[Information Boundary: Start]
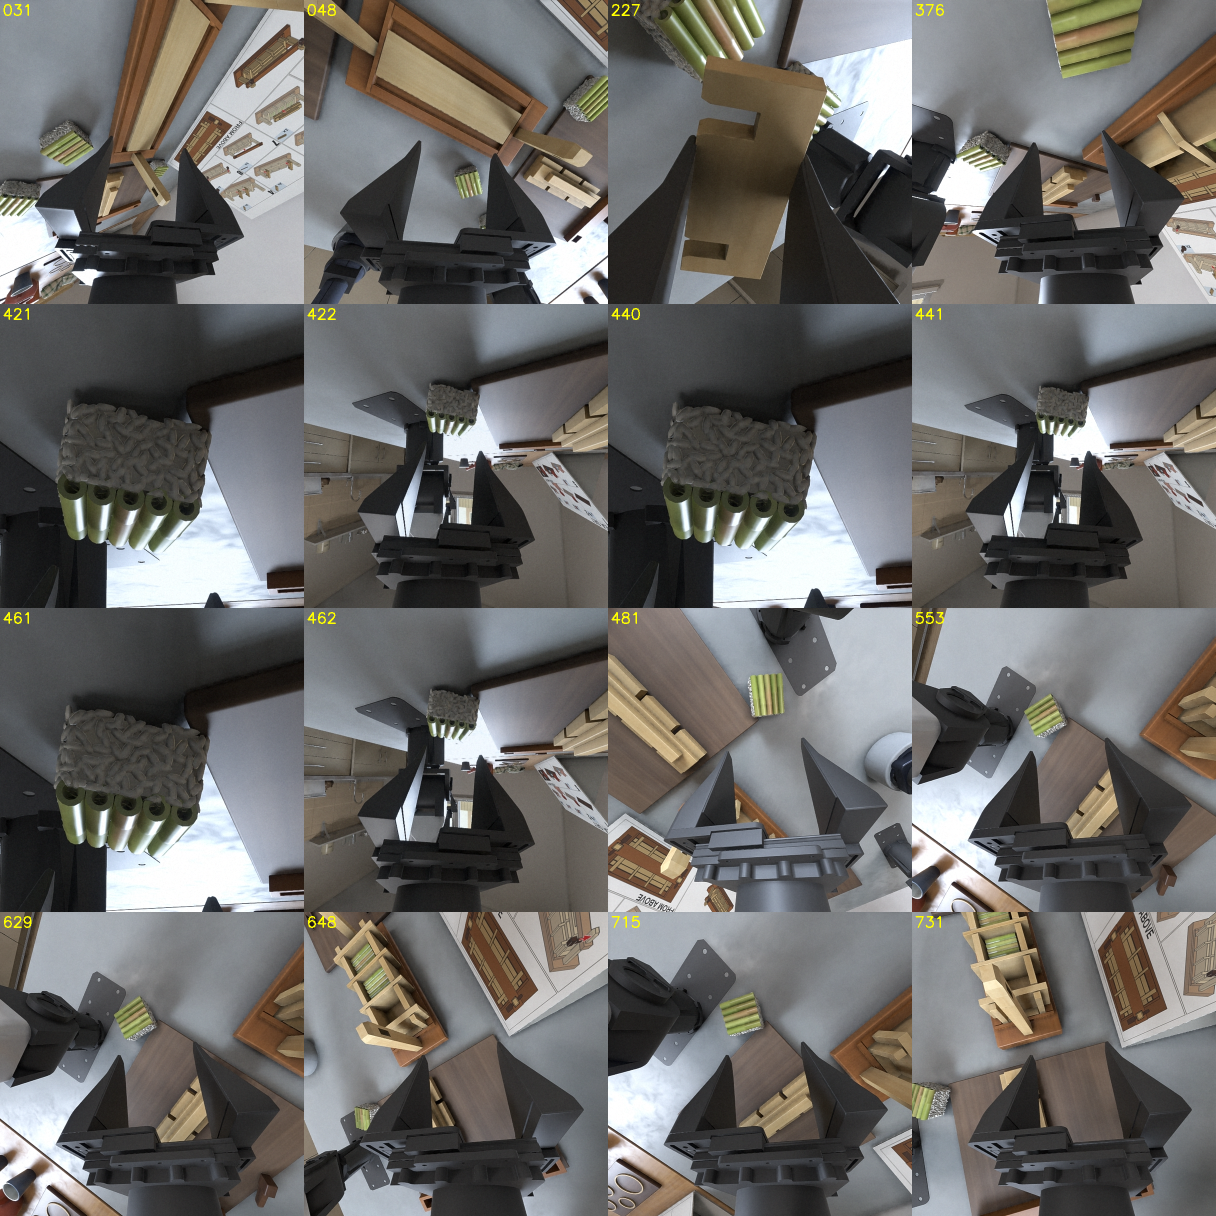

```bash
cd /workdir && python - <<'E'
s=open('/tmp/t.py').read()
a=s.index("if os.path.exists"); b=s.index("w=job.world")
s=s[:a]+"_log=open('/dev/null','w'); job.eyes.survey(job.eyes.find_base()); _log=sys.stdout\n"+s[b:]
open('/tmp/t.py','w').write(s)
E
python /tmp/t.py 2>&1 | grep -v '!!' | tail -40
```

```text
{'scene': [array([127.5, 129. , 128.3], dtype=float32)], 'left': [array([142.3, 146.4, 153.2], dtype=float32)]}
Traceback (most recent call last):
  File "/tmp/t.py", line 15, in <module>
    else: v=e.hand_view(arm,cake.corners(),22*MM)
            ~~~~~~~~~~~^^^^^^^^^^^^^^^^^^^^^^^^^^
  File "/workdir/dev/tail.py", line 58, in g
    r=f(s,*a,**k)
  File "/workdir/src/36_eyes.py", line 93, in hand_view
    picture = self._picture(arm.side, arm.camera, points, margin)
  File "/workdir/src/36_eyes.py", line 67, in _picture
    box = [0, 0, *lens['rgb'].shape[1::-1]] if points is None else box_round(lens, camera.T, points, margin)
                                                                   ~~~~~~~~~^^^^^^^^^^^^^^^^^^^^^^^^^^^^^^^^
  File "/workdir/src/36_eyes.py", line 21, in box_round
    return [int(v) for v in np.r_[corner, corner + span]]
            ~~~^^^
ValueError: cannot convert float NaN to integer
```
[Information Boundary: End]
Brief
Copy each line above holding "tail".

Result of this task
python /tmp/t.py 2>&1 | grep -v '!!' | tail -40
  File "/workdir/dev/tail.py", line 58, in g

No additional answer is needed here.